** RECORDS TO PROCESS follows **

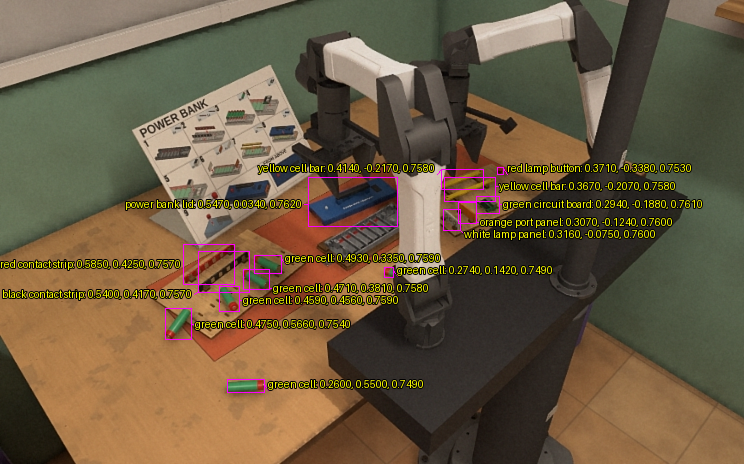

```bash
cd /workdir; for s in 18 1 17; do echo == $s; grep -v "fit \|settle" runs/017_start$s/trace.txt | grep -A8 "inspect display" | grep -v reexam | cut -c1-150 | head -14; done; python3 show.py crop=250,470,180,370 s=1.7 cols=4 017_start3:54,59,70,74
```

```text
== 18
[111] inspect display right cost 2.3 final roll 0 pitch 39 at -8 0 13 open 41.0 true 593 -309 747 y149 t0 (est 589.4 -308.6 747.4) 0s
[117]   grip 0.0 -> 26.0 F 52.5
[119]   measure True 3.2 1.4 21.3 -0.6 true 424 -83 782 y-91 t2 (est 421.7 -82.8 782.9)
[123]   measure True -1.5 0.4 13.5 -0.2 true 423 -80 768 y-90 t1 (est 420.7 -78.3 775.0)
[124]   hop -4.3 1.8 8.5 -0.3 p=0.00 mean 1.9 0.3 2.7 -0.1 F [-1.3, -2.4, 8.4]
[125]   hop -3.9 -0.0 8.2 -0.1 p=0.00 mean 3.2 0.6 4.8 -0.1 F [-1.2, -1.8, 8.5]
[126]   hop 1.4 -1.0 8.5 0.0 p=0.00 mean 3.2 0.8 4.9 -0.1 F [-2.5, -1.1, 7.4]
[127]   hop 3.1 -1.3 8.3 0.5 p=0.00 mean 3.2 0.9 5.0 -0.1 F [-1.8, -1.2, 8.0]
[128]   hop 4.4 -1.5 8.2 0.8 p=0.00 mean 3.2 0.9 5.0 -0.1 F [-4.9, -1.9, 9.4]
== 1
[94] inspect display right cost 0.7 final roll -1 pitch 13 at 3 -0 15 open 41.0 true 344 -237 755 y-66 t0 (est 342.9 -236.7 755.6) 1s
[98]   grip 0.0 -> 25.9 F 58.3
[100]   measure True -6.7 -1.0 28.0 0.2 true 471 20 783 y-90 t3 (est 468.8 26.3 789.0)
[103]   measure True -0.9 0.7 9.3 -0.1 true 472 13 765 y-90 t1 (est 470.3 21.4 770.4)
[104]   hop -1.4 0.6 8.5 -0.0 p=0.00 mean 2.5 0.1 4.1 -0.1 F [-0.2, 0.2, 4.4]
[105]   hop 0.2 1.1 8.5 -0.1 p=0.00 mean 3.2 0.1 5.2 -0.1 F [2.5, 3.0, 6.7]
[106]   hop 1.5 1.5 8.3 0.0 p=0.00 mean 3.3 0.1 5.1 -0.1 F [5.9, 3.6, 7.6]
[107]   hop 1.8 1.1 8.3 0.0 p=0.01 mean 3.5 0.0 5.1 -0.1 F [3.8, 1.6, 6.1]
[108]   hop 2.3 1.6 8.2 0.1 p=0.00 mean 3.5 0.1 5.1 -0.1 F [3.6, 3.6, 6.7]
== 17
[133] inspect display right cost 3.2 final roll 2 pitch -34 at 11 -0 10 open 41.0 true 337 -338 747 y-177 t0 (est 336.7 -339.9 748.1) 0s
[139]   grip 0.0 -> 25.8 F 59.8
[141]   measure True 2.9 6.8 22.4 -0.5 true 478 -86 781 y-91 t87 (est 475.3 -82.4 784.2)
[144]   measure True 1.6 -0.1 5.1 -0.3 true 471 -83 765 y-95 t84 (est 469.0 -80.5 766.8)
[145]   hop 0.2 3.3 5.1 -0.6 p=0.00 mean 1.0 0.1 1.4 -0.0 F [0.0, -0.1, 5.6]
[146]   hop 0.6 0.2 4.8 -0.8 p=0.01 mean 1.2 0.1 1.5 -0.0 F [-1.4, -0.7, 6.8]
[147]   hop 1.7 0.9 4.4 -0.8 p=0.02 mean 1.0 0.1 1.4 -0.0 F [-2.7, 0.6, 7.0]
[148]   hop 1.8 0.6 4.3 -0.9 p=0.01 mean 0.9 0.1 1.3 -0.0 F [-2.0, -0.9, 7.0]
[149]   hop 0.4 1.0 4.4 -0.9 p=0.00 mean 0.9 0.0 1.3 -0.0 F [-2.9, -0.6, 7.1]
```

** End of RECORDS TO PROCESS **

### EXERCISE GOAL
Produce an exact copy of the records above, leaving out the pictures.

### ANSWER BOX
```bash
cd /workdir; for s in 18 1 17; do echo == $s; grep -v "fit \|settle" runs/017_start$s/trace.txt | grep -A8 "inspect display" | grep -v reexam | cut -c1-150 | head -14; done; python3 show.py crop=250,470,180,370 s=1.7 cols=4 017_start3:54,59,70,74
```

```text
== 18
[111] inspect display right cost 2.3 final roll 0 pitch 39 at -8 0 13 open 41.0 true 593 -309 747 y149 t0 (est 589.4 -308.6 747.4) 0s
[117]   grip 0.0 -> 26.0 F 52.5
[119]   measure True 3.2 1.4 21.3 -0.6 true 424 -83 782 y-91 t2 (est 421.7 -82.8 782.9)
[123]   measure True -1.5 0.4 13.5 -0.2 true 423 -80 768 y-90 t1 (est 420.7 -78.3 775.0)
[124]   hop -4.3 1.8 8.5 -0.3 p=0.00 mean 1.9 0.3 2.7 -0.1 F [-1.3, -2.4, 8.4]
[125]   hop -3.9 -0.0 8.2 -0.1 p=0.00 mean 3.2 0.6 4.8 -0.1 F [-1.2, -1.8, 8.5]
[126]   hop 1.4 -1.0 8.5 0.0 p=0.00 mean 3.2 0.8 4.9 -0.1 F [-2.5, -1.1, 7.4]
[127]   hop 3.1 -1.3 8.3 0.5 p=0.00 mean 3.2 0.9 5.0 -0.1 F [-1.8, -1.2, 8.0]
[128]   hop 4.4 -1.5 8.2 0.8 p=0.00 mean 3.2 0.9 5.0 -0.1 F [-4.9, -1.9, 9.4]
== 1
[94] inspect display right cost 0.7 final roll -1 pitch 13 at 3 -0 15 open 41.0 true 344 -237 755 y-66 t0 (est 342.9 -236.7 755.6) 1s
[98]   grip 0.0 -> 25.9 F 58.3
[100]   measure True -6.7 -1.0 28.0 0.2 true 471 20 783 y-90 t3 (est 468.8 26.3 789.0)
[103]   measure True -0.9 0.7 9.3 -0.1 true 472 13 765 y-90 t1 (est 470.3 21.4 770.4)
[104]   hop -1.4 0.6 8.5 -0.0 p=0.00 mean 2.5 0.1 4.1 -0.1 F [-0.2, 0.2, 4.4]
[105]   hop 0.2 1.1 8.5 -0.1 p=0.00 mean 3.2 0.1 5.2 -0.1 F [2.5, 3.0, 6.7]
[106]   hop 1.5 1.5 8.3 0.0 p=0.00 mean 3.3 0.1 5.1 -0.1 F [5.9, 3.6, 7.6]
[107]   hop 1.8 1.1 8.3 0.0 p=0.01 mean 3.5 0.0 5.1 -0.1 F [3.8, 1.6, 6.1]
[108]   hop 2.3 1.6 8.2 0.1 p=0.00 mean 3.5 0.1 5.1 -0.1 F [3.6, 3.6, 6.7]
== 17
[133] inspect display right cost 3.2 final roll 2 pitch -34 at 11 -0 10 open 41.0 true 337 -338 747 y-177 t0 (est 336.7 -339.9 748.1) 0s
[139]   grip 0.0 -> 25.8 F 59.8
[141]   measure True 2.9 6.8 22.4 -0.5 true 478 -86 781 y-91 t87 (est 475.3 -82.4 784.2)
[144]   measure True 1.6 -0.1 5.1 -0.3 true 471 -83 765 y-95 t84 (est 469.0 -80.5 766.8)
[145]   hop 0.2 3.3 5.1 -0.6 p=0.00 mean 1.0 0.1 1.4 -0.0 F [0.0, -0.1, 5.6]
[146]   hop 0.6 0.2 4.8 -0.8 p=0.01 mean 1.2 0.1 1.5 -0.0 F [-1.4, -0.7, 6.8]
[147]   hop 1.7 0.9 4.4 -0.8 p=0.02 mean 1.0 0.1 1.4 -0.0 F [-2.7, 0.6, 7.0]
[148]   hop 1.8 0.6 4.3 -0.9 p=0.01 mean 0.9 0.1 1.3 -0.0 F [-2.0, -0.9, 7.0]
[149]   hop 0.4 1.0 4.4 -0.9 p=0.00 mean 0.9 0.0 1.3 -0.0 F [-2.9, -0.6, 7.1]
```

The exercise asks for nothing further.